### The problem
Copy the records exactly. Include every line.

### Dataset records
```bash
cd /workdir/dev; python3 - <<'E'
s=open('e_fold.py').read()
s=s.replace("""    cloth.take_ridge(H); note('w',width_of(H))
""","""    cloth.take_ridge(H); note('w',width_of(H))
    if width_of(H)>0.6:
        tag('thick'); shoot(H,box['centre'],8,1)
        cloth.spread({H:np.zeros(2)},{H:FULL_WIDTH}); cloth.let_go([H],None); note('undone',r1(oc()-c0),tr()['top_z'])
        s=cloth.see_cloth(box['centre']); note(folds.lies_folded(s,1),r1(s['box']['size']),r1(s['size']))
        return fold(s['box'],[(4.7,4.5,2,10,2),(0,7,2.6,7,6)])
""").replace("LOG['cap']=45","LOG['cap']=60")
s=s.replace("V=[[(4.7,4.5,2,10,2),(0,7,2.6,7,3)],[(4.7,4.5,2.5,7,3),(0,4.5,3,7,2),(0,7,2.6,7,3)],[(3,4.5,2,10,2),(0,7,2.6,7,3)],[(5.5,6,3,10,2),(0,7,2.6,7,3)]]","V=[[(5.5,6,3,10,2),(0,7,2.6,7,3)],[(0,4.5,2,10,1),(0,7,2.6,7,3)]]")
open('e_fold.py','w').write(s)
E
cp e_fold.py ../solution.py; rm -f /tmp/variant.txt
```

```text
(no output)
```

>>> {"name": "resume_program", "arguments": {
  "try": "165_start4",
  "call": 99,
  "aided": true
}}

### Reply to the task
```bash
cd /workdir/dev; python3 - <<'E'
s=open('e_fold.py').read()
s=s.replace("""    cloth.take_ridge(H); note('w',width_of(H))
""","""    cloth.take_ridge(H); note('w',width_of(H))
    if width_of(H)>0.6:
        tag('thick'); shoot(H,box['centre'],8,1)
        cloth.spread({H:np.zeros(2)},{H:FULL_WIDTH}); cloth.let_go([H],None); note('undone',r1(oc()-c0),tr()['top_z'])
        s=cloth.see_cloth(box['centre']); note(folds.lies_folded(s,1),r1(s['box']['size']),r1(s['size']))
        return fold(s['box'],[(4.7,4.5,2,10,2),(0,7,2.6,7,6)])
""").replace("LOG['cap']=45","LOG['cap']=60")
s=s.replace("V=[[(4.7,4.5,2,10,2),(0,7,2.6,7,3)],[(4.7,4.5,2.5,7,3),(0,4.5,3,7,2),(0,7,2.6,7,3)],[(3,4.5,2,10,2),(0,7,2.6,7,3)],[(5.5,6,3,10,2),(0,7,2.6,7,3)]]","V=[[(5.5,6,3,10,2),(0,7,2.6,7,3)],[(0,4.5,2,10,1),(0,7,2.6,7,3)]]")
open('e_fold.py','w').write(s)
E
cp e_fold.py ../solution.py; rm -f /tmp/variant.txt
```

```text
(no output)
```

>>> {"name": "resume_program", "arguments": {
  "try": "165_start4",
  "call": 99,
  "aided": true
}}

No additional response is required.